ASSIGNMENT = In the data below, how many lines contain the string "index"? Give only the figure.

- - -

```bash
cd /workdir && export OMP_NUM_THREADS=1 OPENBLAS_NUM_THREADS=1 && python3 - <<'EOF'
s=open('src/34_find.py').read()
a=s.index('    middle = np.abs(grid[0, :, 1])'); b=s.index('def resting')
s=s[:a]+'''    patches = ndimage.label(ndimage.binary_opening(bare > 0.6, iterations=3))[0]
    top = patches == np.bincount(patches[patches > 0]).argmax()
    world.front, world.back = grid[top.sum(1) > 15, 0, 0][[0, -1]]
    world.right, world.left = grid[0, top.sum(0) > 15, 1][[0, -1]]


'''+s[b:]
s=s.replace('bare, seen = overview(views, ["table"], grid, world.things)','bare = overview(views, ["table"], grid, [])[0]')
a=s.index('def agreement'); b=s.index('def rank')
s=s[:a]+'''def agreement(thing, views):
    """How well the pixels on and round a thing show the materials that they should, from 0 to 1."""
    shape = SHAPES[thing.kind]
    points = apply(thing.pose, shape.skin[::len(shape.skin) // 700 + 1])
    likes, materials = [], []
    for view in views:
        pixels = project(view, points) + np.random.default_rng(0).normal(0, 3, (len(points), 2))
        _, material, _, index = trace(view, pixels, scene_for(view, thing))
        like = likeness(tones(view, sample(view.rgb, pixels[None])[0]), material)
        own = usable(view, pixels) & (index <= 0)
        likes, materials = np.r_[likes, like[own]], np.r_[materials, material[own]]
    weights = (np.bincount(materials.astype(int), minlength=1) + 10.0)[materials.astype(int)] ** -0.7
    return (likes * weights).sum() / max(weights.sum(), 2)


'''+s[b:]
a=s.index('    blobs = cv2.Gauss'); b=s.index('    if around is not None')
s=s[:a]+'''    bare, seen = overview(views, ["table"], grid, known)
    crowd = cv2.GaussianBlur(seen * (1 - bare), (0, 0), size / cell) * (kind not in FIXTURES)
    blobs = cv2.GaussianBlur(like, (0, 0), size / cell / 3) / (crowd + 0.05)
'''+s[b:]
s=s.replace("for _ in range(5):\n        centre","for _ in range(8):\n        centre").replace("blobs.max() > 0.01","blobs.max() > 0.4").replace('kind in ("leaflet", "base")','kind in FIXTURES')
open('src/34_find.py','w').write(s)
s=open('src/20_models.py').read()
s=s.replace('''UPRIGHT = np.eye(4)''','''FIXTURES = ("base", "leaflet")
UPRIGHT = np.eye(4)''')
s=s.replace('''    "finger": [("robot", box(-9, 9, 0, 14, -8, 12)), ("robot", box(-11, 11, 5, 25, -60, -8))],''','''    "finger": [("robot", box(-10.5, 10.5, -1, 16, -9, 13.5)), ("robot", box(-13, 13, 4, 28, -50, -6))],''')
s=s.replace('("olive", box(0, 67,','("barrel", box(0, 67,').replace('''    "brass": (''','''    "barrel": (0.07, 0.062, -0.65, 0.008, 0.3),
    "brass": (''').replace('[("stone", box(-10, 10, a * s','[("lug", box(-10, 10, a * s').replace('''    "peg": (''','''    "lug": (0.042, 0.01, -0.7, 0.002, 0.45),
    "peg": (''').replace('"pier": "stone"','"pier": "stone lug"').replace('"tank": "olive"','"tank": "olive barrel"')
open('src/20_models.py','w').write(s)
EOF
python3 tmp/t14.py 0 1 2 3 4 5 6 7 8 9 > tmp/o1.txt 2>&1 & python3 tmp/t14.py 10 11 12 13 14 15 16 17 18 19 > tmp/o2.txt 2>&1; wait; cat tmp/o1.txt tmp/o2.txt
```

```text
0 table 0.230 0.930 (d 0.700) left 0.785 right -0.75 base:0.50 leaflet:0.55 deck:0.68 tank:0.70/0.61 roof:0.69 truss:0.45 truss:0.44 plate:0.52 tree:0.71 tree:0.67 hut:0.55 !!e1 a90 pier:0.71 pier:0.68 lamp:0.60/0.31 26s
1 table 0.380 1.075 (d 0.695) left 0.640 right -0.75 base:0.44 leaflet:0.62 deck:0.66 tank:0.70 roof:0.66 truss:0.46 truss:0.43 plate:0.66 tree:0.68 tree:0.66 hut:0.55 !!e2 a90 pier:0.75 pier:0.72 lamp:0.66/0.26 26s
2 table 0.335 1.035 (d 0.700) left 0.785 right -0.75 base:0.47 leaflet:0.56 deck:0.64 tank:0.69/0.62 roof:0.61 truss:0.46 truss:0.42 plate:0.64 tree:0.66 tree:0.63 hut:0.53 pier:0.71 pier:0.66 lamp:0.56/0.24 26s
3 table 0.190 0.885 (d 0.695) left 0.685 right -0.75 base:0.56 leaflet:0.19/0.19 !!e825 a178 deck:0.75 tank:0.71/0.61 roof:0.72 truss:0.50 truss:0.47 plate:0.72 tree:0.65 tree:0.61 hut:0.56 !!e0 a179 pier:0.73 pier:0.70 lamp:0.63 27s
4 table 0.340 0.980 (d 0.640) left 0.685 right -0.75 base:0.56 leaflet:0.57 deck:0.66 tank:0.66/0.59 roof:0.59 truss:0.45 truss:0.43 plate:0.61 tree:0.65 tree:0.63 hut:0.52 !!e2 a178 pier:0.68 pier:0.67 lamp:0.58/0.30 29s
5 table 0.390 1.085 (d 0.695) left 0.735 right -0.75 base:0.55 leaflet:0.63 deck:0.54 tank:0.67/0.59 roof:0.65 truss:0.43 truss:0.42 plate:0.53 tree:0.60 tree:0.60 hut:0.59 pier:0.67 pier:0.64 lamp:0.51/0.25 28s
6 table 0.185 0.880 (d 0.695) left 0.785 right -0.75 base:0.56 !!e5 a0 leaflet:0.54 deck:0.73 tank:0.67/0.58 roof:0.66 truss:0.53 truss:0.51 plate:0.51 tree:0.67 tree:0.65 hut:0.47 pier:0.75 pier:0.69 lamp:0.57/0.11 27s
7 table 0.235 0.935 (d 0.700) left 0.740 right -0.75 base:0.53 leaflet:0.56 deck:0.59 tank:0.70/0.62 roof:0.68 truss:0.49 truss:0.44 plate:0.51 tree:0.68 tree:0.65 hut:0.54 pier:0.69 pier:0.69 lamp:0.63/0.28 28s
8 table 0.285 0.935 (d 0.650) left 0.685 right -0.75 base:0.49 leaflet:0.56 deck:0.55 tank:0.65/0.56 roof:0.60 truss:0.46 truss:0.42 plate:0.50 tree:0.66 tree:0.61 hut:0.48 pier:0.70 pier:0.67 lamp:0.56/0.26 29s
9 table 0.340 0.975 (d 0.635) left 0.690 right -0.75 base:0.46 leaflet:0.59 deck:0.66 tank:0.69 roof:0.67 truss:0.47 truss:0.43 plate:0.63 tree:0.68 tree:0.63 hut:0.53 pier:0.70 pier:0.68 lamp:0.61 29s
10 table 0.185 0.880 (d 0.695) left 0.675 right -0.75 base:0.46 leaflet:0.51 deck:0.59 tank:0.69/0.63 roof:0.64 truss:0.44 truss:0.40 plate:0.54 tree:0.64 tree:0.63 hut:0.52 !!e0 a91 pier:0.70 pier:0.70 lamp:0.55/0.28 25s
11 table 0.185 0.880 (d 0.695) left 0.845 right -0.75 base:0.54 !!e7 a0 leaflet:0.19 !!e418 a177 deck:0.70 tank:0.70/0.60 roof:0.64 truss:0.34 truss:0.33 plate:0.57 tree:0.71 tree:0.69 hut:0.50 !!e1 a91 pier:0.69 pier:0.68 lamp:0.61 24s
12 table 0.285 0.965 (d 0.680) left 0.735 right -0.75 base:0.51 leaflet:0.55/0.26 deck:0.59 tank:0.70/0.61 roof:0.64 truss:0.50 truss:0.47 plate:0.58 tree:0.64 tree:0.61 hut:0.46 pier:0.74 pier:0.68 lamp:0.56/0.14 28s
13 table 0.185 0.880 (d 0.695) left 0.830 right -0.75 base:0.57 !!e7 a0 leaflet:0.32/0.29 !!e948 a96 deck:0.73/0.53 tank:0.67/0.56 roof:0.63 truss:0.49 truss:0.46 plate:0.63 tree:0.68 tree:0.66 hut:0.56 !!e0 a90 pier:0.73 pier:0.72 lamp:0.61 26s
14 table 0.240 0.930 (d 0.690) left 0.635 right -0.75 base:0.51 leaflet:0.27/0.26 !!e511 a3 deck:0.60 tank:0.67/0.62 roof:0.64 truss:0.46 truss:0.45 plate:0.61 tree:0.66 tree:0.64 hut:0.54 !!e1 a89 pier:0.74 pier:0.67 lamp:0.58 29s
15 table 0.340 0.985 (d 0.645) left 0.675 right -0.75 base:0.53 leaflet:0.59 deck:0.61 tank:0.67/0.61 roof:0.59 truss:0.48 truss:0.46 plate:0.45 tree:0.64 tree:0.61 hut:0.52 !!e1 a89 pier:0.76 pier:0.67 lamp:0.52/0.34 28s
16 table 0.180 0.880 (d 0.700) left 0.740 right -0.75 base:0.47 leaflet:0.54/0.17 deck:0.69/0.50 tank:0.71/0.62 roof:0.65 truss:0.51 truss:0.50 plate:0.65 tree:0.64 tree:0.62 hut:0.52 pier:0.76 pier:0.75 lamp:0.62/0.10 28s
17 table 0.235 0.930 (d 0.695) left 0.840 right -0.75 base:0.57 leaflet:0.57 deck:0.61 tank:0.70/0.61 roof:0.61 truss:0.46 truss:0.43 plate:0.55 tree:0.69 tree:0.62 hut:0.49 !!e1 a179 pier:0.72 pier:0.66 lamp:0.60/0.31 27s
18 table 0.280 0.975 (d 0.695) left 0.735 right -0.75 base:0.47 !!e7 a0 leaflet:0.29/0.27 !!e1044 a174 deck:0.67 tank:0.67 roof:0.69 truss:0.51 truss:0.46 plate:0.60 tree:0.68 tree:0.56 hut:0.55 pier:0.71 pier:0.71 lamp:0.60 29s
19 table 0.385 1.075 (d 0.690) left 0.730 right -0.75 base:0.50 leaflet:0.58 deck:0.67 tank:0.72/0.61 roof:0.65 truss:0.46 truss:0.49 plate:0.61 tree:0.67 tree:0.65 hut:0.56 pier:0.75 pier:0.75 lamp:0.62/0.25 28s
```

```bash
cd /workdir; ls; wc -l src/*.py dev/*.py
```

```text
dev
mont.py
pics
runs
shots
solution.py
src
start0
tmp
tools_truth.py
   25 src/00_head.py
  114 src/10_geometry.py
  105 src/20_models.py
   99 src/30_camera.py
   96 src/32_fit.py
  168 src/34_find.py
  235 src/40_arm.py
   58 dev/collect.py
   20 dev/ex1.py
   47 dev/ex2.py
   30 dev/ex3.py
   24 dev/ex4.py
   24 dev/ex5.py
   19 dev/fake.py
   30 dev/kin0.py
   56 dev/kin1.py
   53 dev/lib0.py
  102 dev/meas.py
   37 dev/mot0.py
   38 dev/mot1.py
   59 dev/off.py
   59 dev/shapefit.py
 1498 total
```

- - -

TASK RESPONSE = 5